New Relic, Inc.
- Type: Private
- Traded as: NYSE: NEWR (2014–23)
- Industry: Application performance management
- Founded: 2008; 18 years ago
- Founder: Lew Cirne
- Headquarters: San Francisco, California, U.S.
- Key people: Ashan Willy (CEO); Lew Cirne (executive chairman);
- Products: New Relic APM, New Relic Mobile, New Relic Browser, New Relic Synthetics, New Relic Servers, New Relic Insights
- Revenue: c. US$1 billion (milestone announced 2025; period unspecified)
- Owners: Francisco Partners (2023–present); TPG Inc. (2023–present);
- Number of employees: 2,663 (2023)
- Website: newrelic.com

= New Relic =

American web tracking and analytics company

New Relic, Inc. is an American web tracking and analytics company based in San Francisco. The company's cloud-based software allows websites and mobile apps to track user interactions and service operators' software and hardware performance.

In November 2023, private equity firms Francisco Partners and TPG Inc. acquired New Relic for approximately $6.5 billion.

==History==
===Foundation and early years===
Lew Cirne founded New Relic in 2008 and became the company's CEO. The name "New Relic" is an anagram of founder Lew Cirne's name.

On November 5, 2012, CA Technologies filed a lawsuit claiming that New Relic violated three patents that came into CA Technologies' possession through the acquisition of Wily Technology (a company also founded by Lew Cirne).

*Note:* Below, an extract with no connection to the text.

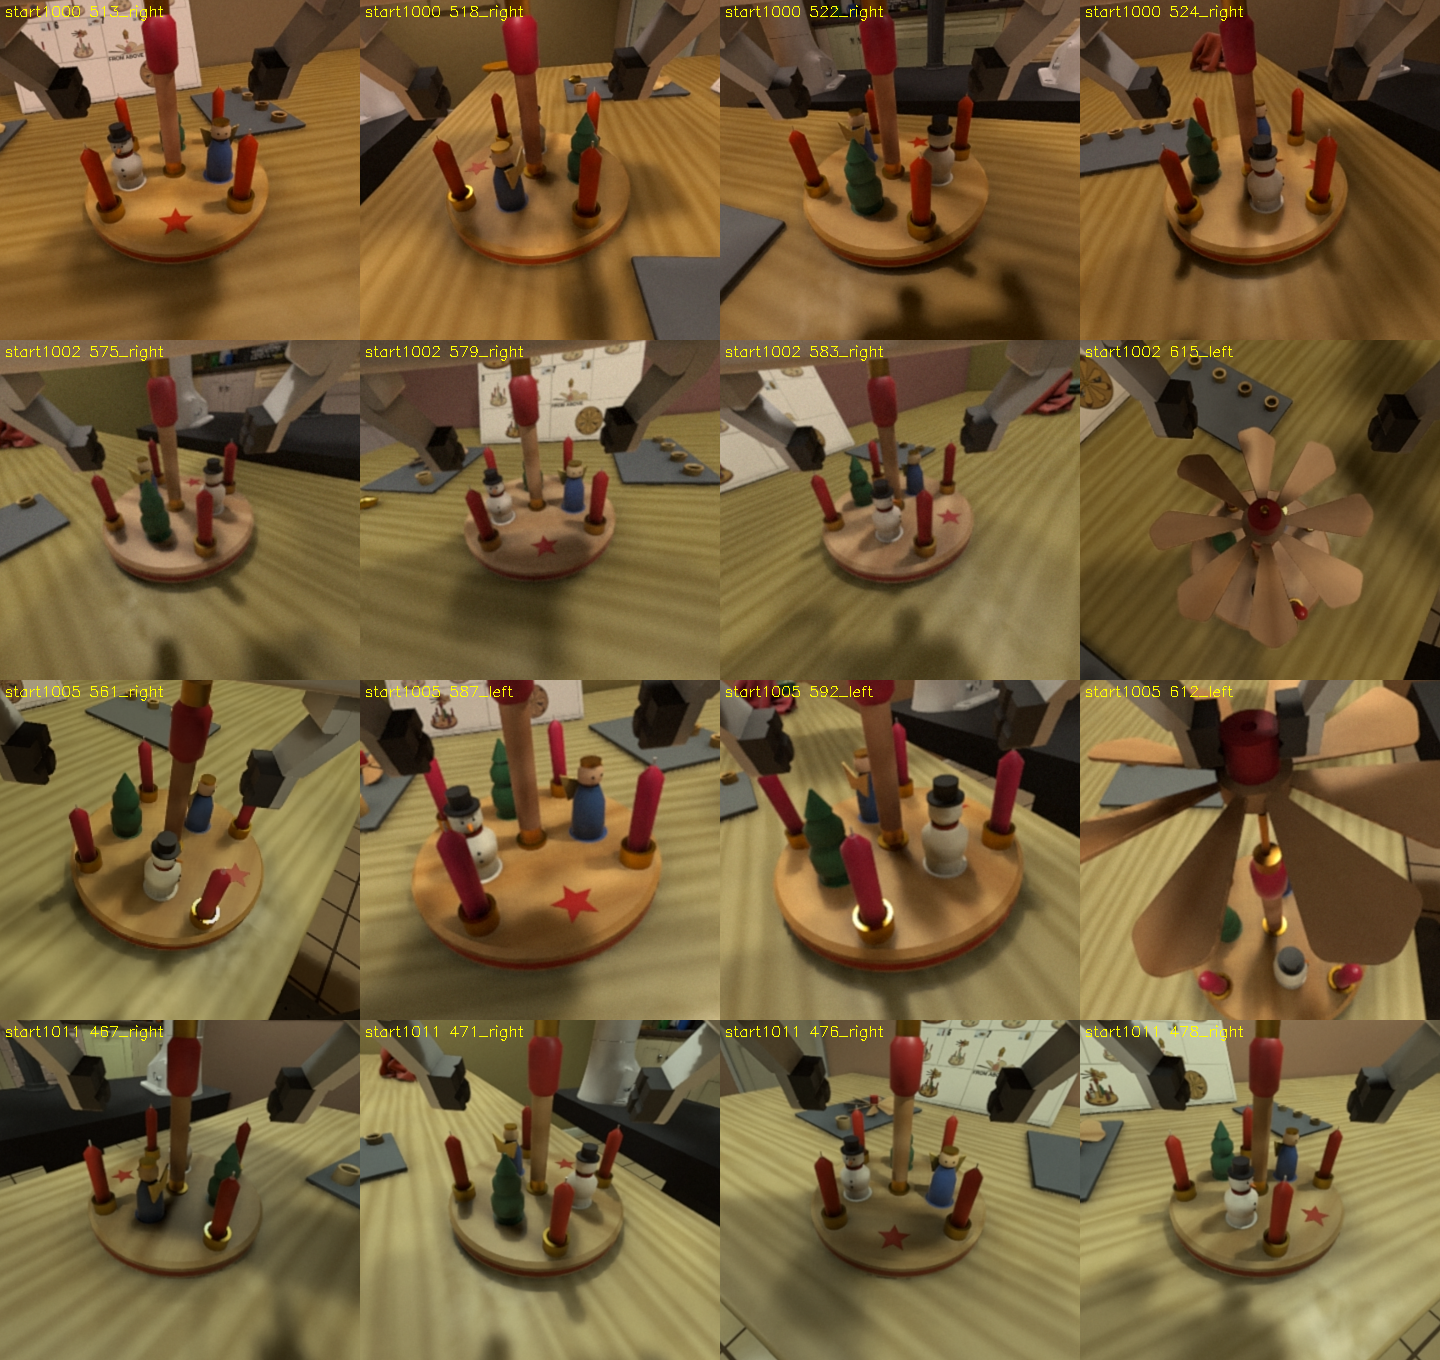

In February 2013, New Relic raised $80 million from investors including Insight Venture Partners, T. Rowe Price, Benchmark Capital, Allen & Company, Trinity Ventures, Passport Capital, Dragoneer, and Tenaya Capital at a valuation of $750 million. The funding round helped New Relic extend its software analytics platform to include Android and iOS native mobile apps. In October 2013, the company announced that it was converting its software analytics product into a SaaS model, code named Rubicon.

In April 2014, New Relic raised another $100 million in funding led by BlackRock and Passport Capital, with participation from T. Rowe Price and Wellington Management. The company went public on December 12, 2014.

=== 2020 to present ===
In January 2020, the company announced that Bill Staples was joining the company as Chief Product Officer. In June, amid internal disagreements about how the company should respond to systemic racism in society, former CEO Lew Cirne sent a memo stating that Black Lives Matter discussions were "off-the-table".

In July 2020, New Relic announced a new platform called New Relic One. In October, Cirne made donations to an anti-gay Christian school and an anti-Jewish evangelist, leading to some employees being uncomfortable and offended. In December, the company acquired Pixie Labs, a service for monitoring cloud-native workloads running on Kubernetes clusters.

In May 2021, Bill Staples was promoted to CEO, and Cirne transitioned to executive chairman. In June, the company acquired CodeStream, a developer collaboration tool.

In February 2022, the company released infrastructure monitoring software to help DevOps, site reliability engineering (SRE) and ITOps teams monitor issues across public, private and hybrid cloud environments. In May, the company launched a vulnerability management tool for security, DevOps, security operations (SecOps) and SRE teams.

In June 2023, following a $55 million operational loss in the preceding fiscal year, New Relic laid off 155 employees in the US and up to 57 abroad. In July 2023, the company agreed to be acquired by private equity firms Francisco Partners and TPG Inc. in an all-cash deal valued at $6.5 billion. The acquisition was finalized in November and New Relic was delisted from the New York Stock Exchange.

In December 2023, the company announced Ashan Willy, former CEO of Proofpoint, Inc., as its new CEO.

In May 2025, New Relic integrated with GitHub Copilot's agentic coding capability to detect performance issues in generated code. In October, the company appointed Brian Emerson as its new CPO.

==Products==
New Relic's technology, delivered in a software as a service (SaaS) model, monitors Web and mobile applications in real-time and supports custom-built plugins to collect arbitrary data.

==Operations==
The company partners with companies including IBM Bluemix, Amazon Web Services, CloudBees, Engine Yard, Heroku, Joyent, Rackspace Hosting, and Microsoft Azure as well as mobile application backend service providers Appcelerator, Parse, and StackMob.